Myth 3: VPDs are virtually eradicated, so why should I bother?

The facts: Diseases don’t just disappear and it’s due to “bother” that they are eradicated. When most of the population is vaccinated against a viral or bacterial disease, it’s very difficult for the disease to spread. For example, diphtheria, which killed thousands of children (and adults) before the 20th century, is now considered rare − thanks to high coverage with the diphtheria vaccine.
However, this disease made an appearance on our shores with 15 cases reported in KwaZulu-Natal in 2015, resulting in four deaths. It takes just one unvaccinated individual exposed to the disease to become infected and start an outbreak in other unvaccinated people. If we don’t continuously immunise against a disease until it’s eradicated (as was the case with smallpox), we could see diseases that were previously under control causing epidemics once again.
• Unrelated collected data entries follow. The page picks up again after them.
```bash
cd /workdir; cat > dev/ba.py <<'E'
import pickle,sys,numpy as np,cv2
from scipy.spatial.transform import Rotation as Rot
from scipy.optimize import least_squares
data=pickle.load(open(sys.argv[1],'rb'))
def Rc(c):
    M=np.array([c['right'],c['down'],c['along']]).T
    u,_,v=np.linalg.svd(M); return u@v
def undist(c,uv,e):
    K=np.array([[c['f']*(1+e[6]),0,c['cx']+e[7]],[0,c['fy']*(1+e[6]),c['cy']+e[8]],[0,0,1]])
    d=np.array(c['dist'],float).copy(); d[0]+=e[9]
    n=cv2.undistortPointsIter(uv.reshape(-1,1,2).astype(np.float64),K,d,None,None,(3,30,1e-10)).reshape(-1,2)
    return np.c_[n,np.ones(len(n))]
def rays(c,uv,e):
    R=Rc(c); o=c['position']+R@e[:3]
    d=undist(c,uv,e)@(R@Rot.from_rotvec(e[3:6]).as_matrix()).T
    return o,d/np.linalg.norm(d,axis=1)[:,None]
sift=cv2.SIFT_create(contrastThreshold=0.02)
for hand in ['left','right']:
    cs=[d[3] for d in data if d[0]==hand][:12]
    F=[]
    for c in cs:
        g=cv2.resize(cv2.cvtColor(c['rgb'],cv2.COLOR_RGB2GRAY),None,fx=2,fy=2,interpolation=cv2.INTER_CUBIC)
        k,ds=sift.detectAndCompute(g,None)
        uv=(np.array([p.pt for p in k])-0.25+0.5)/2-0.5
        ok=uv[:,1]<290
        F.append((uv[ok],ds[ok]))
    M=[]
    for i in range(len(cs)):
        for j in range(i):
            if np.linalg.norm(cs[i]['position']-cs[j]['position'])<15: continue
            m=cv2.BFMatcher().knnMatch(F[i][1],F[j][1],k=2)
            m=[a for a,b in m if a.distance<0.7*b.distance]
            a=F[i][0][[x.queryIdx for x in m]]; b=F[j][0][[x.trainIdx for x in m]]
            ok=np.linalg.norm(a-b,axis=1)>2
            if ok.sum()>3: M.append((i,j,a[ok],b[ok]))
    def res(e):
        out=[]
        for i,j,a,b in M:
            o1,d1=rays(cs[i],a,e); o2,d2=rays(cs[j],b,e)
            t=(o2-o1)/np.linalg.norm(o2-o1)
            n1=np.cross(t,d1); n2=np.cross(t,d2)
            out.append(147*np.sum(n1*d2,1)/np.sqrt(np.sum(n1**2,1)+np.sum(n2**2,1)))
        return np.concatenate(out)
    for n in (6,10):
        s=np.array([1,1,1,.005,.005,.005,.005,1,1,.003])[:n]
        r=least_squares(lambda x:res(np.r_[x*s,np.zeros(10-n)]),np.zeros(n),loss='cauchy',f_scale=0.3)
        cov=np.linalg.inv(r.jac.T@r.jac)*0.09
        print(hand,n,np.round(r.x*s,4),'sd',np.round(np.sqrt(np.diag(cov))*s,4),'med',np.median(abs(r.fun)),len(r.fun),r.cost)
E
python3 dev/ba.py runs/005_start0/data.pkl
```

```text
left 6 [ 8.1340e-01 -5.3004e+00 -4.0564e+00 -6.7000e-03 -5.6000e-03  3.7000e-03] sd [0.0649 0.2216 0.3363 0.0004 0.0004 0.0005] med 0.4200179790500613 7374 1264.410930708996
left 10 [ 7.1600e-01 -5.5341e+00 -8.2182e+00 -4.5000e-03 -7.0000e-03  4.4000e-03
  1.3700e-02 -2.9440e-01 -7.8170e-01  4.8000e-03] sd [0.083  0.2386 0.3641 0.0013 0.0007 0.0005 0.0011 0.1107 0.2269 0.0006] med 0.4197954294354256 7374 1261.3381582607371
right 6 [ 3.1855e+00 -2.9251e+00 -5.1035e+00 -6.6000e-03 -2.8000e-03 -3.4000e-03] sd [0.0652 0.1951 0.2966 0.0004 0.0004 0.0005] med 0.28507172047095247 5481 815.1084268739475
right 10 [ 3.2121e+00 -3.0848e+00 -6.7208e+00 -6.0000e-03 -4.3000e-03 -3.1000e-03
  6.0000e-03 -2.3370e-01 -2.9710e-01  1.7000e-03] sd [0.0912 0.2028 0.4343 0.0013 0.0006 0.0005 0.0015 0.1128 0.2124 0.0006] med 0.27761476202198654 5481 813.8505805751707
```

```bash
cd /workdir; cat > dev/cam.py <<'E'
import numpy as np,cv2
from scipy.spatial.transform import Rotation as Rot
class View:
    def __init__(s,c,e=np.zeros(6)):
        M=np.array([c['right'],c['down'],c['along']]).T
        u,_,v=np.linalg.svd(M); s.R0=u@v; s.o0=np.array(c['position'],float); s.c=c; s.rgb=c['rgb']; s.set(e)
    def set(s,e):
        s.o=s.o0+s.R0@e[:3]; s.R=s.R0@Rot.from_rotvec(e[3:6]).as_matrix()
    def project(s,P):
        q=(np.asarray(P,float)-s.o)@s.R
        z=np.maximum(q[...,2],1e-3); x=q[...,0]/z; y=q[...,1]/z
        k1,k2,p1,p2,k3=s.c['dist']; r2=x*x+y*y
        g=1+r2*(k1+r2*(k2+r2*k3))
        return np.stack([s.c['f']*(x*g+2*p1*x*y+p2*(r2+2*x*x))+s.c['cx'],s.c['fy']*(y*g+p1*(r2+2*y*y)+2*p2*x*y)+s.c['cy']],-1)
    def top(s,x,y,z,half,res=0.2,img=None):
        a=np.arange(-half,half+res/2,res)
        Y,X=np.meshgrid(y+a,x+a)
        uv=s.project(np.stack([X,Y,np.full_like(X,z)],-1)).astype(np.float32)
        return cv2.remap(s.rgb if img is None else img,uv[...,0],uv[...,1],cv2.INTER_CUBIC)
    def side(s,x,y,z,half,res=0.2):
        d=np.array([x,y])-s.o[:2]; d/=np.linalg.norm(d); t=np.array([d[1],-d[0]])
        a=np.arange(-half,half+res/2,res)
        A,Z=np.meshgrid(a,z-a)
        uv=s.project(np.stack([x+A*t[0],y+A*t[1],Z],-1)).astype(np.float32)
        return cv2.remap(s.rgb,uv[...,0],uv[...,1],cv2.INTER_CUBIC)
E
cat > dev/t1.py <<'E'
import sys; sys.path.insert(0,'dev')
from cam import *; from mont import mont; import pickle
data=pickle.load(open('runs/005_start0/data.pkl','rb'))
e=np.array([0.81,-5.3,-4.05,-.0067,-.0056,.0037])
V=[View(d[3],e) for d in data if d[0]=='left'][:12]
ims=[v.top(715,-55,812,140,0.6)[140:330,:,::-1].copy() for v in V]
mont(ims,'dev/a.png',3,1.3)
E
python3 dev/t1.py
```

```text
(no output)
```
Myth 4: The MMR causes autism.

The facts: Many serious illnesses will occur in children whether or not they have been vaccinated, which is why it’s important to understand that “following immunisation” does not mean “caused by immunisation”. The first signs and symptoms of autism coincidentally appear at around the same age when children in the UK receive their measles, mumps and rubella (MMR) vaccine, which is why the link was originally conceptualised. The autism myth was based on a small 1998 study of 12 UK children and has since been fully refuted by many large independent studies following millions of children.
The article was withdrawn from The Lancet in 2010 and the author was struck off the medical register by the UK General Medical Council. However, although the Strategic Advisory Group of Experts (SAGE) on Immunization has stated that there is no evidence of serious adverse events following immunisation, the public needs more convincing.

ALSO SEE: Yet another study finds no link between vaccine and autism

Vaccine hesitancy

According to Lee, vaccination, as opposed to vaccines, saves lives and high vaccine coverage is required to have a positive impact on the burden of disease. The WHA has declared 2011 to 2020 “The Decade of Vaccines” with a vision to achieve universal access to immunisation. The WHO recently voiced concerns about vaccine hesitancy, which is defined as people delaying or refusing vaccines for their children or themselves. Globally, one in five children still don’t get routine immunisations, with an estimated 1.5 million children dying every year from VPDs. “The issue is complex and influenced by factors including misinformation, concerns regarding vaccine safety, myths, mistrust and complacency.” She adds “much of this is fuelled by the anti-vaccine lobbyists and the easy access to internet propaganda. However, the fact is that without vaccination there’s no protection.”